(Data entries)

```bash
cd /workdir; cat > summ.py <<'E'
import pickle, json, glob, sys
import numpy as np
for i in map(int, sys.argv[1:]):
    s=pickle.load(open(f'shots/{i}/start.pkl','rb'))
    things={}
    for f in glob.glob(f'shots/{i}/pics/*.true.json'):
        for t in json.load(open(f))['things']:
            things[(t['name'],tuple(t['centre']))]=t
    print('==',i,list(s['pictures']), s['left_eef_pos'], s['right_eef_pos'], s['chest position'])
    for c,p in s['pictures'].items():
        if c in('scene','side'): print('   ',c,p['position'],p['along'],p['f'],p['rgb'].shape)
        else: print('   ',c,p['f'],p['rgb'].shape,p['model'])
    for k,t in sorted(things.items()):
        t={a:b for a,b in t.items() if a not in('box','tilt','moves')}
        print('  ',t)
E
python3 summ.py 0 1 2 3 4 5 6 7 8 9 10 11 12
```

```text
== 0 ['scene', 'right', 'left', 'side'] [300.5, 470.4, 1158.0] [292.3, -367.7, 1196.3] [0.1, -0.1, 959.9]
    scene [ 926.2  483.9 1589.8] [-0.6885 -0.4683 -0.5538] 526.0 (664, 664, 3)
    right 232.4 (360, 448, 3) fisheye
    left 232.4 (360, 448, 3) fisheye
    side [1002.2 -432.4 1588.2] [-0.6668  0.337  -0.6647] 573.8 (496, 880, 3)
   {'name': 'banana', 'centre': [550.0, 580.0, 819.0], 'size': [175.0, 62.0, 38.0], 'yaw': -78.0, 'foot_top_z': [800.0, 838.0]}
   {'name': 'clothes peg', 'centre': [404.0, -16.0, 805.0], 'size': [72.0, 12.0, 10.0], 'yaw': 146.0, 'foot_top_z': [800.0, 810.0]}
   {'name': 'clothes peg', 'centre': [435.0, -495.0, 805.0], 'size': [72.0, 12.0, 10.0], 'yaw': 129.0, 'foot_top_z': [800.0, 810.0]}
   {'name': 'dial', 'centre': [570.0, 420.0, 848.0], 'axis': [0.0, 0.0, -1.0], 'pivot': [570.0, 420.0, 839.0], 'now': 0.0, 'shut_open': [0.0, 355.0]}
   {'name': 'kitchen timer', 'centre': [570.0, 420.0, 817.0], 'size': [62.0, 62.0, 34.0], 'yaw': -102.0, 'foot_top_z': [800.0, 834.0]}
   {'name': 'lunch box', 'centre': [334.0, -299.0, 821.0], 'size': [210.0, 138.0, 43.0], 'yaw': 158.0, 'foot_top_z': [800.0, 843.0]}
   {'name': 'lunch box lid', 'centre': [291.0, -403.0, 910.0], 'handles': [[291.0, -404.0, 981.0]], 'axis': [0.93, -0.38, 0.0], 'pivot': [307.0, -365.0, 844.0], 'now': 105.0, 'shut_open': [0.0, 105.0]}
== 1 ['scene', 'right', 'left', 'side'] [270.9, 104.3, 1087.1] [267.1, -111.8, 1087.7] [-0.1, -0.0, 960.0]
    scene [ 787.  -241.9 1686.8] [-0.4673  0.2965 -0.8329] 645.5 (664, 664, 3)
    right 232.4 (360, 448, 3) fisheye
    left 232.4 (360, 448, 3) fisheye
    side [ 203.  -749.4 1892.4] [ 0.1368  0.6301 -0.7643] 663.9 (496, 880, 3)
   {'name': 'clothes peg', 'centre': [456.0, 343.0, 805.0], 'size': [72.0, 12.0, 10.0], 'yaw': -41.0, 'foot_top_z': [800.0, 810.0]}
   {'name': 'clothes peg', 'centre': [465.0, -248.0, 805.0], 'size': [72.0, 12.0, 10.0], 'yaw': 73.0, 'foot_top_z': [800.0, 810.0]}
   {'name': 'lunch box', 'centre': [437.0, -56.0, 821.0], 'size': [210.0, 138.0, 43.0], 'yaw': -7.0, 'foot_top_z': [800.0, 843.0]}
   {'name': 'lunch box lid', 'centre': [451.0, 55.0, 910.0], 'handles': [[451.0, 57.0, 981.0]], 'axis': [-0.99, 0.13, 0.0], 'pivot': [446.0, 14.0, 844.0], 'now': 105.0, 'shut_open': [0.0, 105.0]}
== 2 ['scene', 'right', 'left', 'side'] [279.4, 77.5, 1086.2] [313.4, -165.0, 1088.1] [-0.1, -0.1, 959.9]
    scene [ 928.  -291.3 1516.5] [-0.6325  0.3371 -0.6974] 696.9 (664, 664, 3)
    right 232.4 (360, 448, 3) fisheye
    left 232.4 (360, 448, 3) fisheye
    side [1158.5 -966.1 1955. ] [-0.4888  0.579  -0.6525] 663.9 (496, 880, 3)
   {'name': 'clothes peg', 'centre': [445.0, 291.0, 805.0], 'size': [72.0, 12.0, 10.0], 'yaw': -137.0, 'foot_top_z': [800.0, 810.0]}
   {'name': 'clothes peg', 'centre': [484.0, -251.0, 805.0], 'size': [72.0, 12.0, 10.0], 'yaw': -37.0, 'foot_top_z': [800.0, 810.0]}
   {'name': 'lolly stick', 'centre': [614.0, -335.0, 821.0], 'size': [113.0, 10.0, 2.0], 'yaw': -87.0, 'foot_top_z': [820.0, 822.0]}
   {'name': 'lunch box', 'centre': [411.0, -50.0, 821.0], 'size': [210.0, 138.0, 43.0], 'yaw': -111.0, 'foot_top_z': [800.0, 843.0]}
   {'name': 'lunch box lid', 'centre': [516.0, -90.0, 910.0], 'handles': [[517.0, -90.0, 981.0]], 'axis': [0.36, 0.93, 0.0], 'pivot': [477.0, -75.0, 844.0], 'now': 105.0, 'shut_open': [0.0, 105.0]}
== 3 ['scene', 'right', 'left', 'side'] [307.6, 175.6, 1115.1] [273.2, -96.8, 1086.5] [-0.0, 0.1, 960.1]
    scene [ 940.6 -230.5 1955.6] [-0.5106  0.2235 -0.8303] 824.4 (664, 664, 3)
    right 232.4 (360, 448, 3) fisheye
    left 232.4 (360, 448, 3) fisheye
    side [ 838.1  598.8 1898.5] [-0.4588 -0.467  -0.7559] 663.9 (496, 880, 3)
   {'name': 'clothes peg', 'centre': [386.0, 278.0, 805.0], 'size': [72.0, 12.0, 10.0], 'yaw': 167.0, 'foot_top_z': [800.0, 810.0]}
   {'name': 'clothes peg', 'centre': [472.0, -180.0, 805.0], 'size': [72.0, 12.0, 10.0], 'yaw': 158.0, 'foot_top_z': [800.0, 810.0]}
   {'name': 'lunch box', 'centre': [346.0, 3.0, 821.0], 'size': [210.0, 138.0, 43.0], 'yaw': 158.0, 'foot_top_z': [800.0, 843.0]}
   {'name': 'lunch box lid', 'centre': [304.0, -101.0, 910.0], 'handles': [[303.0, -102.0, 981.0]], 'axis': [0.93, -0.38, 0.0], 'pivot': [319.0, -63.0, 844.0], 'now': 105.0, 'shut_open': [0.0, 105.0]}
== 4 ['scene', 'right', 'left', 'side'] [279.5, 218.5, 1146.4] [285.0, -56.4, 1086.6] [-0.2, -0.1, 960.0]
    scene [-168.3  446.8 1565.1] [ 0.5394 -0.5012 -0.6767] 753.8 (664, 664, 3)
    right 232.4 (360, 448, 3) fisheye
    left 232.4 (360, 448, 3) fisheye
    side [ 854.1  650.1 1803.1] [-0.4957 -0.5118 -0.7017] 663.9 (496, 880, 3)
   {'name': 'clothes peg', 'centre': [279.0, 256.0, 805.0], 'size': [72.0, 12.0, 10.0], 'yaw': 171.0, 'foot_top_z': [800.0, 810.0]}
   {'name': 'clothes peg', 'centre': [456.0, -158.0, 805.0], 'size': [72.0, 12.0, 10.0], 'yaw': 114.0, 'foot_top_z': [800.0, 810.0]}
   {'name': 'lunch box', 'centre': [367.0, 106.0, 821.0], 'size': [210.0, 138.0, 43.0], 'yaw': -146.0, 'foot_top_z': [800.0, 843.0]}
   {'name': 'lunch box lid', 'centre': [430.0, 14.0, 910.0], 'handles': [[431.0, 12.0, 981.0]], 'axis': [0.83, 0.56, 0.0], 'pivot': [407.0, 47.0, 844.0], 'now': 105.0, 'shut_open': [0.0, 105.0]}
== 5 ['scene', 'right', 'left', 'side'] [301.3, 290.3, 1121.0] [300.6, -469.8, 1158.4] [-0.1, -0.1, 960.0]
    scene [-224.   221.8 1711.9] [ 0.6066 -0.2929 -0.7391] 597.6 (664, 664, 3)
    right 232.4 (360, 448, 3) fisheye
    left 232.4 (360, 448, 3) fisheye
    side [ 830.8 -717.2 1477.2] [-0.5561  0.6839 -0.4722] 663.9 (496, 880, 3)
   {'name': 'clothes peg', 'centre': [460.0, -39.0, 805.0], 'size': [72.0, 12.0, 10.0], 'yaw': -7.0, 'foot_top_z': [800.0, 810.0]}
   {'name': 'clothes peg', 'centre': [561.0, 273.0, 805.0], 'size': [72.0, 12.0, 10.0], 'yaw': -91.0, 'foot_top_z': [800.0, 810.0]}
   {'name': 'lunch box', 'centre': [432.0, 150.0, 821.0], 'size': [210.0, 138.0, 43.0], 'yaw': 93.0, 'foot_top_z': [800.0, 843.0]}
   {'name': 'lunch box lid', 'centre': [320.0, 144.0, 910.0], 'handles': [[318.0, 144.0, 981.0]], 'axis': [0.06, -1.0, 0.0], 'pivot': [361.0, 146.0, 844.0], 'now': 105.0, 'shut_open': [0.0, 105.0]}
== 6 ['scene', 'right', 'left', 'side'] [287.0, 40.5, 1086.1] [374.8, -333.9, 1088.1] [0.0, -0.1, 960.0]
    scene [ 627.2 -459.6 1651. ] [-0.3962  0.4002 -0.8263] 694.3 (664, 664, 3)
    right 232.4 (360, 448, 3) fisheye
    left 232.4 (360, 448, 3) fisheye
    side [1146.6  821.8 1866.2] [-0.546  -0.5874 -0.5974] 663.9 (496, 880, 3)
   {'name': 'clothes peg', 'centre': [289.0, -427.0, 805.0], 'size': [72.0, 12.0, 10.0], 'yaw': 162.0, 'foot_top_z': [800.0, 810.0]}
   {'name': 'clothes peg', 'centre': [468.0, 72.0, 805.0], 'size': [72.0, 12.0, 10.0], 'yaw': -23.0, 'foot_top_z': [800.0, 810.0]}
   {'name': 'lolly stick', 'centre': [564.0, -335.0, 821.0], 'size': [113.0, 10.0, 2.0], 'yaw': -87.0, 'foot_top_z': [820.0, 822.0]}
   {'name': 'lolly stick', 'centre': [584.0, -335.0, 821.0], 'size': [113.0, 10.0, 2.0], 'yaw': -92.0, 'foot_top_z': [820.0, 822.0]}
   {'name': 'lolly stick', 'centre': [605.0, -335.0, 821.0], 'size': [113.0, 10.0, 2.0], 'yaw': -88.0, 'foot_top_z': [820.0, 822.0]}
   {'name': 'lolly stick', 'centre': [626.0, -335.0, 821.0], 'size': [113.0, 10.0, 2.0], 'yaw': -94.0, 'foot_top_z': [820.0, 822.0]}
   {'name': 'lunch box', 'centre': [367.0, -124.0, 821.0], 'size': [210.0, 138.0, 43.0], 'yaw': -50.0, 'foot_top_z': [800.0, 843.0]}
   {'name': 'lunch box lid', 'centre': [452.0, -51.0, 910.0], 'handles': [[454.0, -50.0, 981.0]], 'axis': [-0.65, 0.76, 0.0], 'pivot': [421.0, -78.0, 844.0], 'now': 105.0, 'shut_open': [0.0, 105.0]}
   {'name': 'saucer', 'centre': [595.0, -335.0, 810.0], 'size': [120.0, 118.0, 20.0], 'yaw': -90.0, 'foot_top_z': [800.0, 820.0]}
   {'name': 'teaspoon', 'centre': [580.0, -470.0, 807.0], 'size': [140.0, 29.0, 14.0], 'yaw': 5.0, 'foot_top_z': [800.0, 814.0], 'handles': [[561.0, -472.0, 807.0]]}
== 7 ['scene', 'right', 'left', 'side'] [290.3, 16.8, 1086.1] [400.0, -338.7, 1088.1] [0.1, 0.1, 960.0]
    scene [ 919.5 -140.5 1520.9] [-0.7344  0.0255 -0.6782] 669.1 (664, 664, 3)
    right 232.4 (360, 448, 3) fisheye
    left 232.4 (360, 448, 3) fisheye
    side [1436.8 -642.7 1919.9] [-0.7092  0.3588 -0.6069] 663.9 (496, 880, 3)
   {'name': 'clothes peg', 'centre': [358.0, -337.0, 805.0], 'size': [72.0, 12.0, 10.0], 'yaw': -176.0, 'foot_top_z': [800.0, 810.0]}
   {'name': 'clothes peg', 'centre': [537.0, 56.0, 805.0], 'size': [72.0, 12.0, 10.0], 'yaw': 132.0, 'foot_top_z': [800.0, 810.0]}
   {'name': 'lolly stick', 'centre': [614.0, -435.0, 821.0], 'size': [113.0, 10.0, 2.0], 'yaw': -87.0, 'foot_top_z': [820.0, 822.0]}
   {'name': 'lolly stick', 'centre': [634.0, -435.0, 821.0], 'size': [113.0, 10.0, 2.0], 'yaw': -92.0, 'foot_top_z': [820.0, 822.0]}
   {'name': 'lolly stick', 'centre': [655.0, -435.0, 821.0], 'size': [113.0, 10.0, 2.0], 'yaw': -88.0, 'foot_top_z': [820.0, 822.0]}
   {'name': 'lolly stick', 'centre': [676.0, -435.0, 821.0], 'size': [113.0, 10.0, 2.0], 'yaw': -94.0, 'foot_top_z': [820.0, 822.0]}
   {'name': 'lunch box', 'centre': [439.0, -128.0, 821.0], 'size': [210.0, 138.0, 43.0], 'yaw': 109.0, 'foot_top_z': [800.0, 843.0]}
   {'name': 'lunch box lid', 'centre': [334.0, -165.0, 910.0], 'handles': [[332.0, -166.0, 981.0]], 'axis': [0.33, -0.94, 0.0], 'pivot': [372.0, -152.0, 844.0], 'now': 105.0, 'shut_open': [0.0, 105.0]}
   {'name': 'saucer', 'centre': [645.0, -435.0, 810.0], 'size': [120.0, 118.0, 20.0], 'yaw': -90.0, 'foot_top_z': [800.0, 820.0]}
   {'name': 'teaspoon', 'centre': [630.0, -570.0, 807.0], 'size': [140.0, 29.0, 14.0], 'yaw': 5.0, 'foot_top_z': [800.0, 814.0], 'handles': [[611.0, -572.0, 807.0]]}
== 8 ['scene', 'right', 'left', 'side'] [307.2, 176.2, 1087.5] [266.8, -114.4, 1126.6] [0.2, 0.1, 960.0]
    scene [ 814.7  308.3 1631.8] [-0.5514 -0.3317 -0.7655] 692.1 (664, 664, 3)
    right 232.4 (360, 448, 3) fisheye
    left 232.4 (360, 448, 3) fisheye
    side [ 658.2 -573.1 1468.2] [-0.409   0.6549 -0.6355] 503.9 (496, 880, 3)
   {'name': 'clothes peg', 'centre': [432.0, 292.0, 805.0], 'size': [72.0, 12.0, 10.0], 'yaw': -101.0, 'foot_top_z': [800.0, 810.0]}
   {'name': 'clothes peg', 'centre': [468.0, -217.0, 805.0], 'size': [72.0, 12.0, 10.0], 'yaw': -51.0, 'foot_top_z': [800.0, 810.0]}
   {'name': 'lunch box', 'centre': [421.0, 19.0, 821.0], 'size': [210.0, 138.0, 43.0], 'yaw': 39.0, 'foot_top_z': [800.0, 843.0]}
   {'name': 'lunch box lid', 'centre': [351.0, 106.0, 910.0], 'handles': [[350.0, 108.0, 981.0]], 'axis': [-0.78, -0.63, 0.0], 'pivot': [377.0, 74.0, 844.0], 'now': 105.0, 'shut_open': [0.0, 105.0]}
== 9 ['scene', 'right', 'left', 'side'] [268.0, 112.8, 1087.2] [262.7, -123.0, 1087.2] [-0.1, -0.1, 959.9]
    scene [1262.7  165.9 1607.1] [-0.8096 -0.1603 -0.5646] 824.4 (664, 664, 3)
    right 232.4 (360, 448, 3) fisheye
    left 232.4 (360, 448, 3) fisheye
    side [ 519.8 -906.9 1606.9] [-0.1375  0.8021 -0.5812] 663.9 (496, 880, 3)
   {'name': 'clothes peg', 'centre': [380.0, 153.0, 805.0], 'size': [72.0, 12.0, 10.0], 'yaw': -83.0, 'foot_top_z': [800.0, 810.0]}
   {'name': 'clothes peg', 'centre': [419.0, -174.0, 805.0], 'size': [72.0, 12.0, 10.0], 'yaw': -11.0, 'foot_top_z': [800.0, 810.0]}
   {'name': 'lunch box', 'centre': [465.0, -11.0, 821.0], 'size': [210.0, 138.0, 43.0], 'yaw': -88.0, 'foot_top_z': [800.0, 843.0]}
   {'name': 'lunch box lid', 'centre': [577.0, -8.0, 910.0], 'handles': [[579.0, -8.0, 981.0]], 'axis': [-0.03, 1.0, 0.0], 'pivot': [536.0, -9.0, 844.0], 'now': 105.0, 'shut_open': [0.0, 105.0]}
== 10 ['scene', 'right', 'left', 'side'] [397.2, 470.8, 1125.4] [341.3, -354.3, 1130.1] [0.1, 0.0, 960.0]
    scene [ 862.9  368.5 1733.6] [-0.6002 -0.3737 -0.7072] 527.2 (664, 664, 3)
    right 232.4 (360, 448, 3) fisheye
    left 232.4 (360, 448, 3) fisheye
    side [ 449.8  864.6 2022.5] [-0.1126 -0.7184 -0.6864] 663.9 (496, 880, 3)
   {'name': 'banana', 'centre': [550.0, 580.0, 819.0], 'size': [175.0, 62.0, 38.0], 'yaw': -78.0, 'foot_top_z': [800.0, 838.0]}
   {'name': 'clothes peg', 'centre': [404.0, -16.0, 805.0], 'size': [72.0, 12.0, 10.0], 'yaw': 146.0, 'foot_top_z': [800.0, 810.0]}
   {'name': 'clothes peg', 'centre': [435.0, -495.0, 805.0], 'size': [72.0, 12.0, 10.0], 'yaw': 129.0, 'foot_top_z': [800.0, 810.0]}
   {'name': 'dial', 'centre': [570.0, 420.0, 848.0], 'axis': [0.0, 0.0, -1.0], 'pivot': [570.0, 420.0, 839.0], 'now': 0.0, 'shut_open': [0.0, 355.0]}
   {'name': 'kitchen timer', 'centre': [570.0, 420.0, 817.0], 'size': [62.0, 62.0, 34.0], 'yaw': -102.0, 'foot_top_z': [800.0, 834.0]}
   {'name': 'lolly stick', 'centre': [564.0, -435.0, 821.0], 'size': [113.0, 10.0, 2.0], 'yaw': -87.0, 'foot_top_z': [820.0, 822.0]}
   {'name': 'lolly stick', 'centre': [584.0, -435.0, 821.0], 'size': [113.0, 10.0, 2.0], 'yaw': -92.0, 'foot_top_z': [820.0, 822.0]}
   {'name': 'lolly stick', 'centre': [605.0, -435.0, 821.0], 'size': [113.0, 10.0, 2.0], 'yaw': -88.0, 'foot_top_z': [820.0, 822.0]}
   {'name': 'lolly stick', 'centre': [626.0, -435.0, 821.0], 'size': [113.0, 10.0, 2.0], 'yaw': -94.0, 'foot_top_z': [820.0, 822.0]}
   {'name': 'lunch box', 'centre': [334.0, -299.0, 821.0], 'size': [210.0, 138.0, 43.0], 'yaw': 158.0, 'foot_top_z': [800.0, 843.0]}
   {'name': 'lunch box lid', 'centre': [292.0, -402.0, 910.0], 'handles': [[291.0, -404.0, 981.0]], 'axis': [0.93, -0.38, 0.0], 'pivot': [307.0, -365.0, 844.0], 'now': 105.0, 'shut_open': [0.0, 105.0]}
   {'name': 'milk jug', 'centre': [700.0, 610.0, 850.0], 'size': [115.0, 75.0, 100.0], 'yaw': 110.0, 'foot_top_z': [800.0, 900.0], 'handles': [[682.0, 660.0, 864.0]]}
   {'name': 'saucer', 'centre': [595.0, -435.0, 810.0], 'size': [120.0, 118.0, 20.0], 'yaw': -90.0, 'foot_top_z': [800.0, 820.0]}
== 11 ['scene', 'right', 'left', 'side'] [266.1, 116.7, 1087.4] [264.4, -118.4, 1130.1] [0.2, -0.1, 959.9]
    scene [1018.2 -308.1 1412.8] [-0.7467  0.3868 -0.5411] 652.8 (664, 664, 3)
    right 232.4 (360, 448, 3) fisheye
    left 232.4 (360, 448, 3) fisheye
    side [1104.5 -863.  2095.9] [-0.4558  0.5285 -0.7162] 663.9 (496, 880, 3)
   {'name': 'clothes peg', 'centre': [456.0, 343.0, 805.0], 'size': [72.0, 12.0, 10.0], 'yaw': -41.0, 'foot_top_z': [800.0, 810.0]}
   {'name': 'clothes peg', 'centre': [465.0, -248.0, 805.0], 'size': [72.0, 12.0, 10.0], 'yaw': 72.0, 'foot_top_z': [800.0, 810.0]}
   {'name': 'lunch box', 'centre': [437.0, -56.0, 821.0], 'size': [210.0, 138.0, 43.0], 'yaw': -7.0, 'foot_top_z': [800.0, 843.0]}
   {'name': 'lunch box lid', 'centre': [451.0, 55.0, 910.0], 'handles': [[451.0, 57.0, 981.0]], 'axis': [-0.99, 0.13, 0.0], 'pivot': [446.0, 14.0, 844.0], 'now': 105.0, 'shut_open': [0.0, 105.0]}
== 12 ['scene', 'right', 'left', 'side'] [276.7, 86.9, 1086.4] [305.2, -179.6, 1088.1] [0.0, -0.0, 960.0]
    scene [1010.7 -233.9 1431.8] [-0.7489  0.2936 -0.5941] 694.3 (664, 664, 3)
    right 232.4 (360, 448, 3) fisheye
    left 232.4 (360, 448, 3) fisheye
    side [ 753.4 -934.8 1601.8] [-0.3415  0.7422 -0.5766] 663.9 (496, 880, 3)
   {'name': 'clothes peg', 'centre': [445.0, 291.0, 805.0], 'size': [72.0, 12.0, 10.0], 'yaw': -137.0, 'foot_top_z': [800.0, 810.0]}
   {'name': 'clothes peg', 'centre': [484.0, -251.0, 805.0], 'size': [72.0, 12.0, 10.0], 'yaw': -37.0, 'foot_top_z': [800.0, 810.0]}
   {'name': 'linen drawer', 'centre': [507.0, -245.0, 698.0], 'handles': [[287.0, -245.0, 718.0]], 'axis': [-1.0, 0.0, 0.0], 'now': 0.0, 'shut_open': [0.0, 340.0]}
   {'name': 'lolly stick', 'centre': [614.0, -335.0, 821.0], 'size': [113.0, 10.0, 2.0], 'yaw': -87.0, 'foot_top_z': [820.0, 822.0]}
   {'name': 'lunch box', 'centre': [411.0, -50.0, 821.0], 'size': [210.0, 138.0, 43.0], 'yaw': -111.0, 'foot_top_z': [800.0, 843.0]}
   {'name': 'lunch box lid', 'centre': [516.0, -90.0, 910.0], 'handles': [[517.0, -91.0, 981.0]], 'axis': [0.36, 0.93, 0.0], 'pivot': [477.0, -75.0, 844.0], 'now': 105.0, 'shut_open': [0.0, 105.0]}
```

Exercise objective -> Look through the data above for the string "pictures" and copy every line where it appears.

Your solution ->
    print('==',i,list(s['pictures']), s['left_eef_pos'], s['right_eef_pos'], s['chest position'])
    for c,p in s['pictures'].items():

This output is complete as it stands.